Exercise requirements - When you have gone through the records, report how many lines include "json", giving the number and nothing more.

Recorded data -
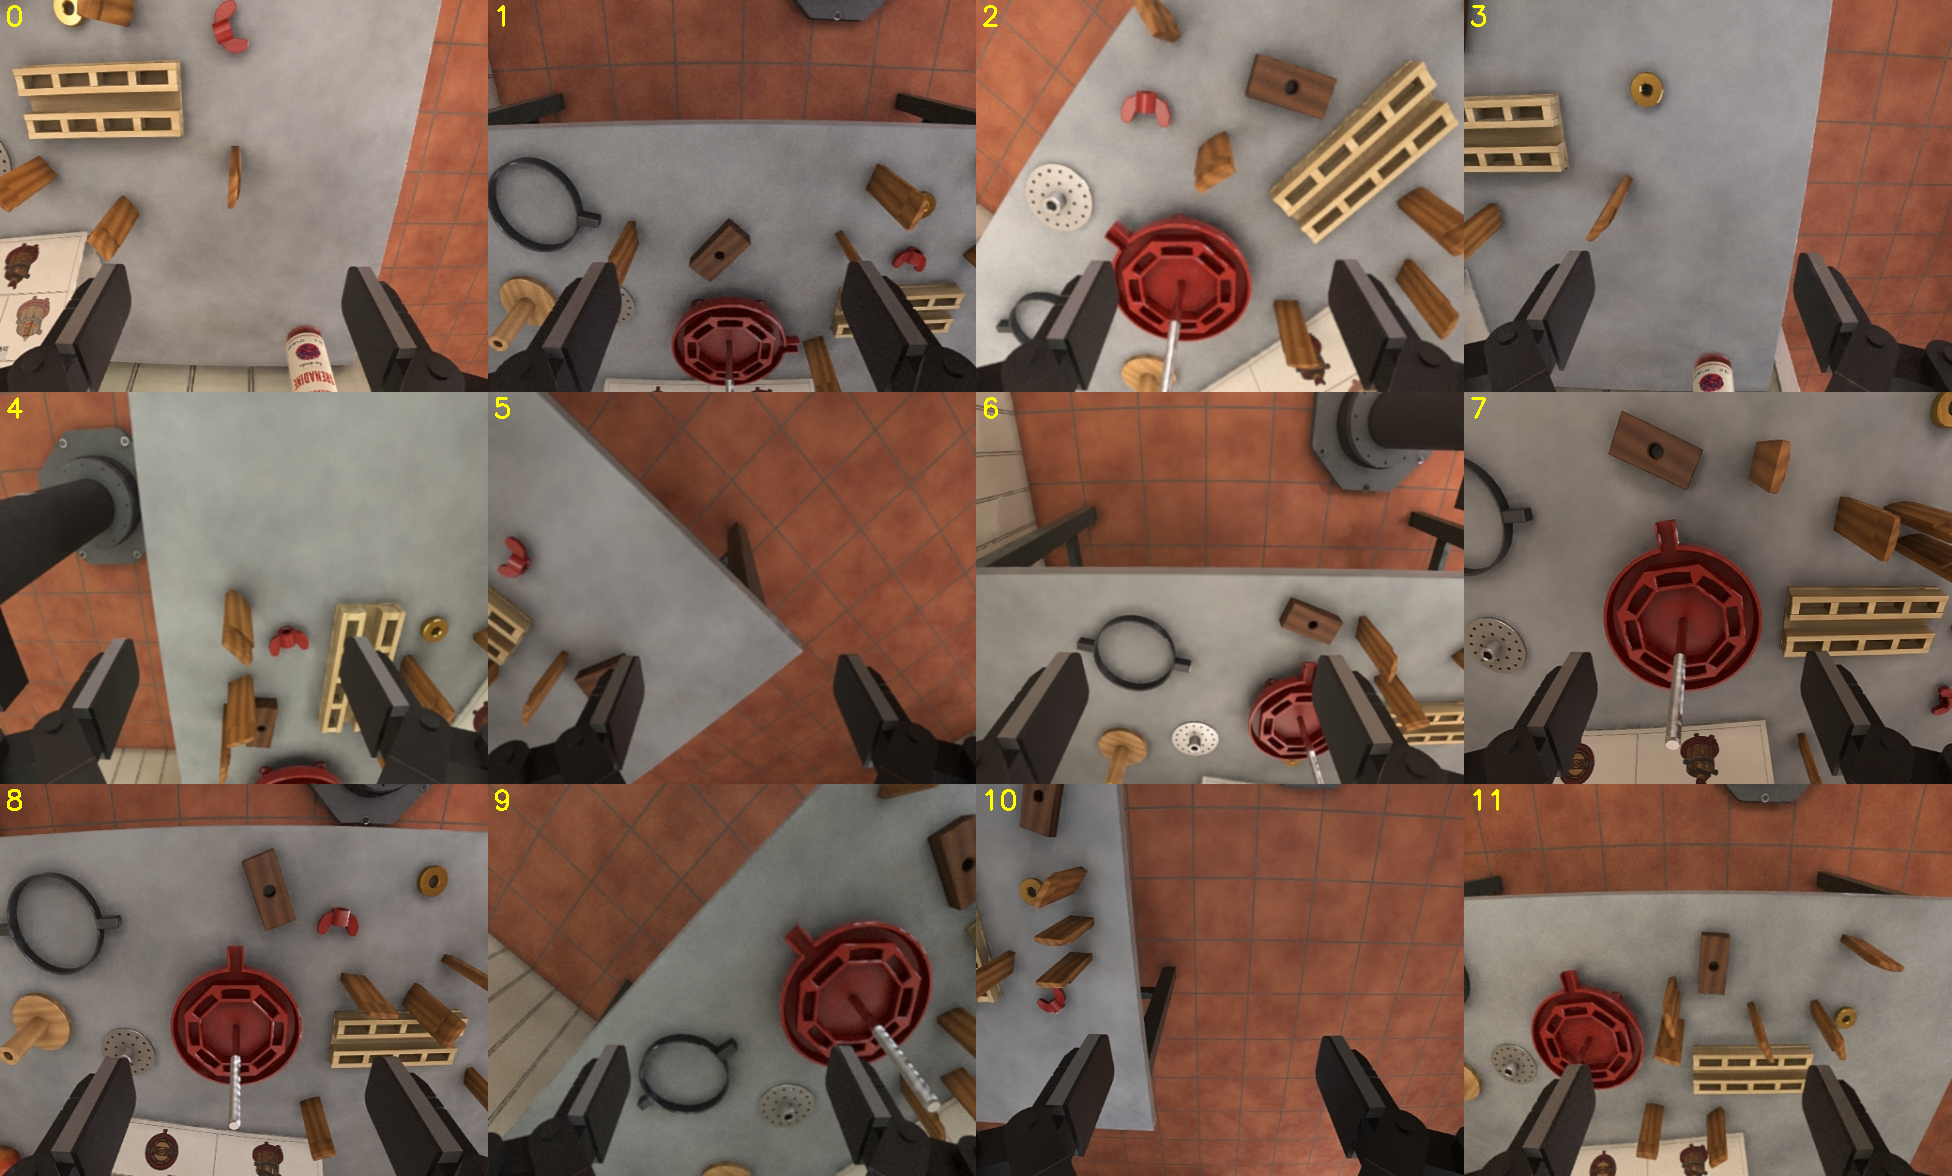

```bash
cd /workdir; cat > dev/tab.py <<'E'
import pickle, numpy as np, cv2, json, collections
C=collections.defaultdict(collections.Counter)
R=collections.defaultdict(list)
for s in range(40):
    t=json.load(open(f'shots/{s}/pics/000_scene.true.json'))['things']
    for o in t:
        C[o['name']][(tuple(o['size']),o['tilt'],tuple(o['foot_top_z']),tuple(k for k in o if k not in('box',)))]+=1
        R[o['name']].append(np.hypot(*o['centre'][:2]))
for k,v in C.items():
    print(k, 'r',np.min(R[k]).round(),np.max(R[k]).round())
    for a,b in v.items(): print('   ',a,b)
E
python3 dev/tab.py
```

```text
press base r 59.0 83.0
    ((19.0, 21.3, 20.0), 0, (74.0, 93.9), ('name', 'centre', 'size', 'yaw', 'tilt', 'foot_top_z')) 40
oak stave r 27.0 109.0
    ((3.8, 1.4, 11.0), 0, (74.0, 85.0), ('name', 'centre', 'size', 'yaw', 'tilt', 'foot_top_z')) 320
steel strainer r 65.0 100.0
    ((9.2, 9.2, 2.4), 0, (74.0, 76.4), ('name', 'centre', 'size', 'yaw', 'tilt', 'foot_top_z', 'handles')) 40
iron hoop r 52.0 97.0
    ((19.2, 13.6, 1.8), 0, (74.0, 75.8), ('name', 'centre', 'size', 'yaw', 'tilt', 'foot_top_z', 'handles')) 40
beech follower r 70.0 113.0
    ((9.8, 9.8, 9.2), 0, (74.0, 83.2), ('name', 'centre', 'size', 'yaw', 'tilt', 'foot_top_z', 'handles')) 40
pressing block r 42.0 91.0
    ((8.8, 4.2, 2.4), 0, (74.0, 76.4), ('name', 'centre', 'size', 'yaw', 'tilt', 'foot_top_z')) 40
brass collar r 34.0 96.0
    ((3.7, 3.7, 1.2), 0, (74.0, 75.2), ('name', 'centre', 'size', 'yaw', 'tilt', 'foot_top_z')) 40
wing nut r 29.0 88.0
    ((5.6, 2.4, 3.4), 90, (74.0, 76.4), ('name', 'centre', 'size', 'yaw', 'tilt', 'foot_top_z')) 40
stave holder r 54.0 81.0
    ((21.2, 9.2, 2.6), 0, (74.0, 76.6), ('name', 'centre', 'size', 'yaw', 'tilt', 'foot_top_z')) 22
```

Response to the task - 2